Trump also revealed the real reason for supporting the Saudis in the war, “After my heavily negotiated trip to Saudi Arabia last year, the Kingdom agreed to spend and invest $450 billion in the United States.” Trump then names the real benefactors, “Of the $450 billion, $110 billion will be spent on the purchase of military equipment from Boeing, Lockheed Martin, Raytheon.”
The Trump administration has been trying to blame Iran for the Houthi’s recent attacks on Saudi Arabia, recently targeting an oil pipeline, arms depot and an airport. Even if Iran is arming the Houthis, which there is no definitive proof of, these attacks are clearly blowback from an indiscriminant bombing campaign the Saudi’s have been waging for over four years now.

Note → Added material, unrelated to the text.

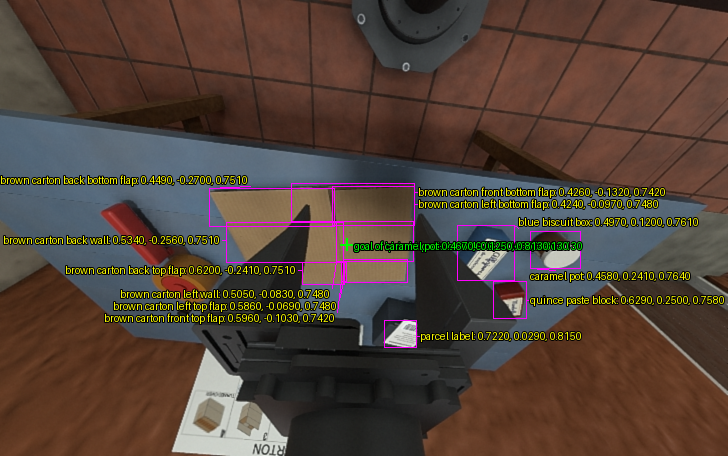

While we’re discussing blowback, it is important to remember this bombing campaign would not be possible without U.S. intelligence and weapons. In the eyes of the Yemeni civilians the U.S. is waging war on them. Reckless U.S. foreign policy has a way of creating more enemies, most notably the destabilization of Iraq, giving rise to ISIS.
The most infamous enemy of the United States, Osama bin Laden, turned his eye on the U.S. after the Soviet Union was driven out of Afghanistan. As made clear from his 1996 fatwa entitled, “Declaration of War against the Americans Occupying the Land of the Two Holy Places,” bin Laden’s hatred for the Americans grew from U.S. troops being stationed in Saudi Arabia in the run up to Desert Storm, the brutal sanction and bombing campaign against Iraq throughout the 1990s and U.S. support for Israel.
What unintended consequences can we expect from our support for this horrible war on the poorest country in the Arab world? With the president outright admitting he is only in it for the money, the American people cannot claim ignorance on this one.
Trump had a chance to stop his part in the war, having recently vetoed a bipartisan bill to end our support to the Saudi-led coalition, which the senate failed to override. Now it’s time for the American people to step up and demand an end to this unholy war against children.